Голубкины ни разу не спросили ее, откуда она такая взялась — с темными волосами, с пухлыми неславянской пухлостью губами, ранее не крещеная. У четы наличествовало — возможно, врожденное, но скорее всего привитое хорошим воспитанием — чувство такта. Обращались они к Ширин — Елена. Было непривычно, но неудобства Ширин не испытывала.

Какой-то симпатичный паренек пристроился за столиком неподалеку от них и тоже заказал себе завтрак. Голубкины посматривали в его сторону, переглядываясь. Через некоторые время, пожав плечами, Сметка сказал:

— Стесняется. Это наш сын, Лель.

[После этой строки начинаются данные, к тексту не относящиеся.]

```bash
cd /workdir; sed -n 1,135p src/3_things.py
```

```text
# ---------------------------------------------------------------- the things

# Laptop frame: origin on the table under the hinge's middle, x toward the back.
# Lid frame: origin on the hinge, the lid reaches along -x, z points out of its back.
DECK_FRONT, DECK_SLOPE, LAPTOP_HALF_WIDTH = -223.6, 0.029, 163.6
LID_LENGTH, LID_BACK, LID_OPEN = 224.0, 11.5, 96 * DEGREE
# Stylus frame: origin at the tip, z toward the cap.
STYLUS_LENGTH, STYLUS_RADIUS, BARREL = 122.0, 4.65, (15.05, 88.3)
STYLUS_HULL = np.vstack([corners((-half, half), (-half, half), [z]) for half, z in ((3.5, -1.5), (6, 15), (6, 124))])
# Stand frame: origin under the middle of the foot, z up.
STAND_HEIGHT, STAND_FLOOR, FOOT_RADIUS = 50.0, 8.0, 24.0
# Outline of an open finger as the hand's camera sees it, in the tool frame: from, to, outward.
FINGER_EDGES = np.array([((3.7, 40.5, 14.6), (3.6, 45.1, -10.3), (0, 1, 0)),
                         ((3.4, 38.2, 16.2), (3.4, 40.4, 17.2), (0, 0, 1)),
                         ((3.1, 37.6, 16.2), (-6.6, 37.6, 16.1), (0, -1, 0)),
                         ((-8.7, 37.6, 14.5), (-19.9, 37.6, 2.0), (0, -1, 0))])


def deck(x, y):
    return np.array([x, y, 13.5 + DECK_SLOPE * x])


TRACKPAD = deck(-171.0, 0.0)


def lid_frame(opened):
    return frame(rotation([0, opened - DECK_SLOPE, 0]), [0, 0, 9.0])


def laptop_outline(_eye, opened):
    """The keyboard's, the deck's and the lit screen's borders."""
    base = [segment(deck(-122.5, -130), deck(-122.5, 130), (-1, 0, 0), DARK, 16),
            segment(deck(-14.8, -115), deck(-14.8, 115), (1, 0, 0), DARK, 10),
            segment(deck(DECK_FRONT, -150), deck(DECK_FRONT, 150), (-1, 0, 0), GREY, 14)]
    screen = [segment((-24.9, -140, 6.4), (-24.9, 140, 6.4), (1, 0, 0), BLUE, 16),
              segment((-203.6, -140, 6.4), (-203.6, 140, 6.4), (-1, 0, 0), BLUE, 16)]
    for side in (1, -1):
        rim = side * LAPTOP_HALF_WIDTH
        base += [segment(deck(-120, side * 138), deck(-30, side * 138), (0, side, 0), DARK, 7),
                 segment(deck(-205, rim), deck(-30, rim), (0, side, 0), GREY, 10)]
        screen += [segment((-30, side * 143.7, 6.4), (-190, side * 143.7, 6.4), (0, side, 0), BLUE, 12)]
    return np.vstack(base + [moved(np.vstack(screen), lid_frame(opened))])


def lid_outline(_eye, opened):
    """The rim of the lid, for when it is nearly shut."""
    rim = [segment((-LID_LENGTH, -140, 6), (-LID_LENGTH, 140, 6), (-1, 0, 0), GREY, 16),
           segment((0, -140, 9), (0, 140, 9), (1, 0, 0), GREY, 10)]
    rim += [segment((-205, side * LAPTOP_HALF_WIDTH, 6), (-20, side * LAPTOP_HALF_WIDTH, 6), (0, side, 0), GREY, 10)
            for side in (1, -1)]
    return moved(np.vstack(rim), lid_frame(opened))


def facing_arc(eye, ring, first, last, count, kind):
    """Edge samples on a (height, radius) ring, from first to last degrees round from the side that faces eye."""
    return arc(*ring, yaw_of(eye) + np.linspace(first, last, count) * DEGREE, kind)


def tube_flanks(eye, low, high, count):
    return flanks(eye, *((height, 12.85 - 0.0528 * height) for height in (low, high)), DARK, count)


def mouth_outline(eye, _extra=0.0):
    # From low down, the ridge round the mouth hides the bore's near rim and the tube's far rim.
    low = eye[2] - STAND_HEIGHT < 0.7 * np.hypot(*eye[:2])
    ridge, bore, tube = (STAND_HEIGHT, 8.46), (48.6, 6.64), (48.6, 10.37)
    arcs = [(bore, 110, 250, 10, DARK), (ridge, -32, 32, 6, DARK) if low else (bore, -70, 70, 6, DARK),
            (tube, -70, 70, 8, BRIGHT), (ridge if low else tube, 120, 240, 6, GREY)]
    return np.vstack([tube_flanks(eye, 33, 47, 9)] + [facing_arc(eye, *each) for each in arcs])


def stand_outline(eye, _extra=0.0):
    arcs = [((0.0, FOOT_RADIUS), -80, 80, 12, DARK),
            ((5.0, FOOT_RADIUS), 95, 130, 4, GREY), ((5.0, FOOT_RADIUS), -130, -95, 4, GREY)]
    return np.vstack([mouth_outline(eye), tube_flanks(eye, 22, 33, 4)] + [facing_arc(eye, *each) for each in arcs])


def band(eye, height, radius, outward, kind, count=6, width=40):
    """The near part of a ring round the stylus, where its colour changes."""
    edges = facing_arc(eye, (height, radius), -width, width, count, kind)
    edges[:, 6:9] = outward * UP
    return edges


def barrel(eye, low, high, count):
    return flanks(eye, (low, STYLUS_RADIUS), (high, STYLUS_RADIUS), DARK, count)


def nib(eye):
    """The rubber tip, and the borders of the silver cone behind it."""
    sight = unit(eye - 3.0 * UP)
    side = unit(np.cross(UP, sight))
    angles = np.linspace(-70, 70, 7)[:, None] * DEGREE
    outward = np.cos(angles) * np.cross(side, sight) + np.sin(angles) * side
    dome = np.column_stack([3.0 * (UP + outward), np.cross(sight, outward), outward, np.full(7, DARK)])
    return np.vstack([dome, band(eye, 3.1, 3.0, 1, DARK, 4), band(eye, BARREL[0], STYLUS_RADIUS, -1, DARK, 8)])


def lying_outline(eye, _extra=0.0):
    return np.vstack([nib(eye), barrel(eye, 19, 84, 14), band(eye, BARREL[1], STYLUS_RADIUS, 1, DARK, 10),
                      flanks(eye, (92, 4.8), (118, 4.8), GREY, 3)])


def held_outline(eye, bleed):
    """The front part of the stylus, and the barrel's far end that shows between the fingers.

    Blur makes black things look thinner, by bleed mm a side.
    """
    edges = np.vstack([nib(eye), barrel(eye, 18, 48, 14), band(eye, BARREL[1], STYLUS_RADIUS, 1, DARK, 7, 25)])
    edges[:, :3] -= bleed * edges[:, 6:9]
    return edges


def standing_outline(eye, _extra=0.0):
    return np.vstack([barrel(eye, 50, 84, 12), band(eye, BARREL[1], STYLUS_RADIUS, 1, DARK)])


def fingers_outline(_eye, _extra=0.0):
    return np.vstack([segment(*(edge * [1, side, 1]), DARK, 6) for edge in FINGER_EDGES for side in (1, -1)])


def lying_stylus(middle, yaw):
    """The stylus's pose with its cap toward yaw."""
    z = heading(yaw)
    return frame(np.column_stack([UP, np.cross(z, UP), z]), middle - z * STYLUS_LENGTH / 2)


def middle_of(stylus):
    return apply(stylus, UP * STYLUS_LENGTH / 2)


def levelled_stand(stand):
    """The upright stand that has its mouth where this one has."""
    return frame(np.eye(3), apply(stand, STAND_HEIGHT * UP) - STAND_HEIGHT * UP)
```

Надо бы его позвать.

— Лель? — переспросил Гостемил.

— Это мы в юности с Гудрун играли в такую игру, — объяснил Сметка. — И доигрались.

— Пусть еще поломается, — сказала Гудрун. — Он давеча напроказил. Прачке плюху залепил. Кретин. На холопку руку поднял.

— В общем-то за дело, — заметил Сметка. — Она его стращала неделю, говорила, что обо всем расскажет. Хотя, насколько я понимаю, рассказывать нечего — ну, помиловались раза два, дальше поцелуев томных дело не пошло.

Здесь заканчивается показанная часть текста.